El inicio de La hija de la española es arrollador. No hay necesidad de extenderse demasiado ya que, después de haber cometido dos errores con libros anteriores – que tuve que abandonar – leer, por poner un ejemplo, algo como lo que sigue es, casi diría, una suerte: Mi primer novio y mi último muñeco de la infancia, cubierto por los trozos de su cerebro que había estallado por el disparo de un arma de guerra contra su frente. Sí, con diez años ya era viuda. Con diez años ya amaba fantasmas. Pero uno no puede quedarse únicamente con un inicio prometedor. Lo que ha escrito Karina Sainz Borgo es una mezcla de belleza, horror, violencia y paraíso. Un mundo que nos huele a podrido, pero también a cigarro; que nos envenena la mente, pero también la hace huir; que nos hace lanzar el puño sobre la mesa, pero también acaricia lo que tenemos a nuestro lado. Y cierto es que, sobre la mitad del libro, un par de capítulos me han parecido que ralentizaban el ritmo, pero nada importante viendo el contenido completo de lo que se nos ha querido contar. Que no es otra cosa que una guerra, sus consecuencias, el conflicto que llevamos dentro, la búsqueda de una personalidad cuando todo lo demás está desapareciendo. Porque, de la misma forma que los momentos más cruentos de una guerra, esta novela no tiene ningún momento de descanso. Con un final a la altura, una imagen del desarraigo y lo que se deja atrás, la pertenencia a dos lugares, incluso cuando uno ya estaba muerto antes de empezar a vivir.

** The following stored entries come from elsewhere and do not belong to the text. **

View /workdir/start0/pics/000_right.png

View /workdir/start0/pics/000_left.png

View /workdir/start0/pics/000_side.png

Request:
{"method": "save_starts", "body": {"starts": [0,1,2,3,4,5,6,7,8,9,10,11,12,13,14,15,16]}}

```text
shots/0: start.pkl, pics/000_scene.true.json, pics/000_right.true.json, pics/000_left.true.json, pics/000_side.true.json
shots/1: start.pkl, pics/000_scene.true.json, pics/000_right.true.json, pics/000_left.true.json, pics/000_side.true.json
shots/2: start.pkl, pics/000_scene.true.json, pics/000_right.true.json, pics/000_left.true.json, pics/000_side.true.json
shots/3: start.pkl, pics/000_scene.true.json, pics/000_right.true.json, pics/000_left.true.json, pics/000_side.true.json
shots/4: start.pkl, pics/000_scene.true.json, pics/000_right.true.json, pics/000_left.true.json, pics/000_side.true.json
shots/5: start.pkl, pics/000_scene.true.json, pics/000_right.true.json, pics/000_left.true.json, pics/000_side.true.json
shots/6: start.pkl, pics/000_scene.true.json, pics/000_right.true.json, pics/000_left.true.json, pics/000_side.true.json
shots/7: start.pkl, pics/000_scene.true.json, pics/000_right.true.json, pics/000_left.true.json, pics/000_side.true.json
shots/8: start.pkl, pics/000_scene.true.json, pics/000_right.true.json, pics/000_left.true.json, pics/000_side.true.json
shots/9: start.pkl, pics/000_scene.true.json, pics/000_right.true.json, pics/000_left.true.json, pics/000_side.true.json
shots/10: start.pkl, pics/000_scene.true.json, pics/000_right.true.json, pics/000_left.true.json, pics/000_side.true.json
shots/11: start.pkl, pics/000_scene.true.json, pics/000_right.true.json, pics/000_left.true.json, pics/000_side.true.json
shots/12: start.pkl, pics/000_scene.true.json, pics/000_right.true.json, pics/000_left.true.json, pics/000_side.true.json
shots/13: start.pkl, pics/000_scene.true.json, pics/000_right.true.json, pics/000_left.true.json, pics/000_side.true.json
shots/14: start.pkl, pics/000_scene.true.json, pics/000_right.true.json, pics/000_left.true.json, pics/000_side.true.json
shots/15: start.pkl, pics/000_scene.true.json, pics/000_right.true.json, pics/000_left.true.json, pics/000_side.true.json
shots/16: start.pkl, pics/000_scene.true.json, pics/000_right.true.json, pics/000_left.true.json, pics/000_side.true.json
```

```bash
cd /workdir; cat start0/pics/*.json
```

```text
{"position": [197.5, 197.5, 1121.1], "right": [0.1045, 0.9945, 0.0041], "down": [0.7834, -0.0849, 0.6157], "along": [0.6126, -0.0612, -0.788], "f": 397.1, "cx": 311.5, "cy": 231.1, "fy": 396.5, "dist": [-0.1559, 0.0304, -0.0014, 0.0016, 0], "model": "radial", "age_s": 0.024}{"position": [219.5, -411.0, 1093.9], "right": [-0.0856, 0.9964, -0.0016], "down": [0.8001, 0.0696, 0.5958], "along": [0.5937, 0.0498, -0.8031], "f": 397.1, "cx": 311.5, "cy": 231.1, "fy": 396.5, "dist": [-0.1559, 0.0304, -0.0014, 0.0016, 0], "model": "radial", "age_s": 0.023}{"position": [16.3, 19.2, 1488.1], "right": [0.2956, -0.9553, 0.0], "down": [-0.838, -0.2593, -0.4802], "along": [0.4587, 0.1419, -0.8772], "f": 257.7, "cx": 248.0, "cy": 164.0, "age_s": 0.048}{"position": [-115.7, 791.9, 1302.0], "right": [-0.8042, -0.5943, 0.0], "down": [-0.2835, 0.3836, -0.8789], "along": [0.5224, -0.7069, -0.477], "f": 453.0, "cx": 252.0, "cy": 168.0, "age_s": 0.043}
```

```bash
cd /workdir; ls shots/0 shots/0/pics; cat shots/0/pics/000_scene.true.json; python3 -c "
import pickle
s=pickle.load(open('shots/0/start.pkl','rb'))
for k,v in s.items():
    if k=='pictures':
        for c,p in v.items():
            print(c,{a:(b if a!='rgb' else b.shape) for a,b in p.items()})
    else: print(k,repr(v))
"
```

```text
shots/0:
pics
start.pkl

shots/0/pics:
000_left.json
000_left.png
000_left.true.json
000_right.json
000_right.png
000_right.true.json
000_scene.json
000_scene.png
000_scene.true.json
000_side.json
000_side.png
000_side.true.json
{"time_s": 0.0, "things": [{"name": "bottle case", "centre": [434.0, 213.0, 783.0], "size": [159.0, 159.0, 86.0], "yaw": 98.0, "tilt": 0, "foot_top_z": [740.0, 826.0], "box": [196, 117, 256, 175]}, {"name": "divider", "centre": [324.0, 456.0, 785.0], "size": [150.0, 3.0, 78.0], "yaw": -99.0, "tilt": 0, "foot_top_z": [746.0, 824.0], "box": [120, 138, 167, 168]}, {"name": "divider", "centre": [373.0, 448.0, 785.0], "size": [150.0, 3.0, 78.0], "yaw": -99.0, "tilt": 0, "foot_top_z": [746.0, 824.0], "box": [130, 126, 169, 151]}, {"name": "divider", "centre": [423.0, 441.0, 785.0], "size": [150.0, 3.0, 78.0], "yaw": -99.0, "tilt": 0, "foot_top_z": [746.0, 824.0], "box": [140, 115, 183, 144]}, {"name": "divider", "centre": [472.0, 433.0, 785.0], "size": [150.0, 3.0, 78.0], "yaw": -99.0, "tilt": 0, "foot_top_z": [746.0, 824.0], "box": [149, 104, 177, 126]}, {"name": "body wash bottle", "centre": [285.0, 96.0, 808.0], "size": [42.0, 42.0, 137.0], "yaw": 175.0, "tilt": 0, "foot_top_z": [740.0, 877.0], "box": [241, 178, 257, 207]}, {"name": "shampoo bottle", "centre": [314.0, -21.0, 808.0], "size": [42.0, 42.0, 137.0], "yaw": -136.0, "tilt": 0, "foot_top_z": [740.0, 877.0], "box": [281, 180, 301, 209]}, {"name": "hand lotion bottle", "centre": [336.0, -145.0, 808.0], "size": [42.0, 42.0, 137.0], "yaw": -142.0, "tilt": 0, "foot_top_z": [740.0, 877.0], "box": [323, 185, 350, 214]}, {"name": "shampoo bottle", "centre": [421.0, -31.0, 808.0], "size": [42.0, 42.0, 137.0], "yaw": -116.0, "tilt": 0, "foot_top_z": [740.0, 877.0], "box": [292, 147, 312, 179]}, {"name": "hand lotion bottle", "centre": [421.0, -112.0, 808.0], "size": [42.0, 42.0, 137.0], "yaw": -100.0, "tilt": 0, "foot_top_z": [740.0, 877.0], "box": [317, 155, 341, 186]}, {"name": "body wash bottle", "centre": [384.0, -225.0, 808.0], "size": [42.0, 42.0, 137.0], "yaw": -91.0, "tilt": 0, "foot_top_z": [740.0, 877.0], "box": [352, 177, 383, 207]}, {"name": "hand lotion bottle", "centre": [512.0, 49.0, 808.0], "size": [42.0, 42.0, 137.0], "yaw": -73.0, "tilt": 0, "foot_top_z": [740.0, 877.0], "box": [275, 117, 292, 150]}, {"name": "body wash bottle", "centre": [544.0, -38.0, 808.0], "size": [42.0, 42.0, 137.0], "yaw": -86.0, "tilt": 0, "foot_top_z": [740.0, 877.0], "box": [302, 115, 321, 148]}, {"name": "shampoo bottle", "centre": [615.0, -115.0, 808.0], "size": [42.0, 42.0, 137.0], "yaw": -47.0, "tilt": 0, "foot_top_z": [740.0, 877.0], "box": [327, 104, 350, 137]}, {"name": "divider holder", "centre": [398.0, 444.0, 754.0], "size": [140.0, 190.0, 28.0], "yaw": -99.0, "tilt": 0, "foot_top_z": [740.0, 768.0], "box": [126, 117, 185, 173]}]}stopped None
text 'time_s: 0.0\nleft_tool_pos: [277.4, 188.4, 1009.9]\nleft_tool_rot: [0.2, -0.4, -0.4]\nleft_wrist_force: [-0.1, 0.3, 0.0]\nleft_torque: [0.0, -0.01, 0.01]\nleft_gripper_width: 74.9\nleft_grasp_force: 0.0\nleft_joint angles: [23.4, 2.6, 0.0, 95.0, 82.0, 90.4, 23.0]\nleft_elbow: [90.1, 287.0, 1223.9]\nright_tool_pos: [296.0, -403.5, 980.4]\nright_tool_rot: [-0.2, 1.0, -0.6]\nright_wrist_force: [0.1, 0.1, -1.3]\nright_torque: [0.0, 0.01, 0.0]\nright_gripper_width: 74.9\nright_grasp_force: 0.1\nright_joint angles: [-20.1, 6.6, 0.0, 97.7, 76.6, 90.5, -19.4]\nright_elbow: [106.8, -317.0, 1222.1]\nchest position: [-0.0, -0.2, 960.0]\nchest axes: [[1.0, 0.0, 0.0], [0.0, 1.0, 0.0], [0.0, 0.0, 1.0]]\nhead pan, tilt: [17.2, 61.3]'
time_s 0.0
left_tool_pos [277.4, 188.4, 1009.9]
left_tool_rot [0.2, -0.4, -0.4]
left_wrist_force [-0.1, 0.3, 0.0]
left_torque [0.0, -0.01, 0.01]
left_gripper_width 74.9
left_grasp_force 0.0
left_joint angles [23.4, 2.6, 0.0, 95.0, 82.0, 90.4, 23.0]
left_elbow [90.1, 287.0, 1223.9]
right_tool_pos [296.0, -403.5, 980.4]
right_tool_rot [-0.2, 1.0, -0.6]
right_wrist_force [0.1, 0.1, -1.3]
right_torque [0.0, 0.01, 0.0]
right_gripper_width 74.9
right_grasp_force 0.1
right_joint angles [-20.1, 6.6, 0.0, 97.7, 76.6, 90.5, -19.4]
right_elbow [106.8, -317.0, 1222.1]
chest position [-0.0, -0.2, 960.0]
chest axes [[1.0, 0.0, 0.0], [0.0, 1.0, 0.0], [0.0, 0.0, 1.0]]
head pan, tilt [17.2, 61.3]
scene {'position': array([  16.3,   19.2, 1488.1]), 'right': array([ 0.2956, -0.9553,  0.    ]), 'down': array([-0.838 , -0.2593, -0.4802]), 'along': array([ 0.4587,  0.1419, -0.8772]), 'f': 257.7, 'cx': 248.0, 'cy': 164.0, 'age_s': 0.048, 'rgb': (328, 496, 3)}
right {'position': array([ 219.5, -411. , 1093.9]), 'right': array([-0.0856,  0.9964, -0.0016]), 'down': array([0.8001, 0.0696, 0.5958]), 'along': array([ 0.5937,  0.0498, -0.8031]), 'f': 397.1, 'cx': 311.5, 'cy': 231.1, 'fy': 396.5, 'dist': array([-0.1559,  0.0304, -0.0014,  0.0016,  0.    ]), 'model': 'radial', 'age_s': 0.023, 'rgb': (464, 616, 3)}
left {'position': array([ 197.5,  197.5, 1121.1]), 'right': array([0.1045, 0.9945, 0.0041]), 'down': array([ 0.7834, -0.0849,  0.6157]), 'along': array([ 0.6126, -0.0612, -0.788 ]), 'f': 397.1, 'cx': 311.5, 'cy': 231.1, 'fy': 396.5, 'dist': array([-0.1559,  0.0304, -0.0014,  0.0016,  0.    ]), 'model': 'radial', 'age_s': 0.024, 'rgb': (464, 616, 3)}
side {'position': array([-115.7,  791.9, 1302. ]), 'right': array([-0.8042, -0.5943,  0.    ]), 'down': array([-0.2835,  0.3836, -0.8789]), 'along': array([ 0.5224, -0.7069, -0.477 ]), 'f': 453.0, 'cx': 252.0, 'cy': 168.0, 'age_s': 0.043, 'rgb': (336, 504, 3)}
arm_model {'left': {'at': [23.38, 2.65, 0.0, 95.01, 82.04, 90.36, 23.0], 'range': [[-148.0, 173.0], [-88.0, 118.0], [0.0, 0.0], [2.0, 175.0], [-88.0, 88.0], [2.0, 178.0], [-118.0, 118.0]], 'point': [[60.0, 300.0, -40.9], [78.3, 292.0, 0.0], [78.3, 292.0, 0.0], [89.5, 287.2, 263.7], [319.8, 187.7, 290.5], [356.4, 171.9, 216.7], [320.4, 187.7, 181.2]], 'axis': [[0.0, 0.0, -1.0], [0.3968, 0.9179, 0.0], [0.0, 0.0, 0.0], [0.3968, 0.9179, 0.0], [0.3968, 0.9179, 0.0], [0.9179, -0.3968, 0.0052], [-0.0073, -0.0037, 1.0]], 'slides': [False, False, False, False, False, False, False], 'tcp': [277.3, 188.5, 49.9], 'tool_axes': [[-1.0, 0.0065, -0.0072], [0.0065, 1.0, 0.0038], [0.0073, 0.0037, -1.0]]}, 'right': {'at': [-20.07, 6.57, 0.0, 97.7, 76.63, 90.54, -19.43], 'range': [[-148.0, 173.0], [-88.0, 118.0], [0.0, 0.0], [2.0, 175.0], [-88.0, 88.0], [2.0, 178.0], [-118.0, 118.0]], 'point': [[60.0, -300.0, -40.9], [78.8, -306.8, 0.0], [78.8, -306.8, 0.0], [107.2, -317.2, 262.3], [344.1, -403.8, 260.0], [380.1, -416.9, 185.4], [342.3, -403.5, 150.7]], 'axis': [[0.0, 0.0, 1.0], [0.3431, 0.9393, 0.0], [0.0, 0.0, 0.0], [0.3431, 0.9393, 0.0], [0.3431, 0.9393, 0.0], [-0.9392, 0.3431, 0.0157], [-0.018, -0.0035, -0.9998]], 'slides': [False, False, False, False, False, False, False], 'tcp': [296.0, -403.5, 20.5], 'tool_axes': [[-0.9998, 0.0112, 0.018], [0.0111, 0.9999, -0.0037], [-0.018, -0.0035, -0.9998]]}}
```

Ser no es sinónimo de existir. Somos sin pretenderlo, mientras la respiración se agita en los pulmones y mientras el corazón y el cerebro siguen, tozudos, queriendo permanecer. Adelaida Falcón, como personaje, funciona a la perfección en ese entramado de lucha, desolación y muerte en el que se ha convertido un país que todos conocemos. Porque a pesar de todo lo que existe, ella es sin pretenderlo, con el miedo de lo que hay al otro lado de la puerta, con el temblor de lo que dentro puede estar a punto de desaparecer. La hija de la española no se aparta, no mira desde lejos a lo que es el ser humano, no elimina las partes duras para ofrecernos una mirada edulcorada de lo que en realidad es una dictadura. Nos mete de lleno. Nos abandona, para darnos la mano después y terminar el paseo con nosotros. Porque Karina Sainz Borgo es, existe, es real, aunque nos hayamos empeñado en decir antes de que apareciera lo que debía significar para nosotros. Ser no es sinónimo de existir. Pero seguimos siendo para no olvidar nuestra existencia.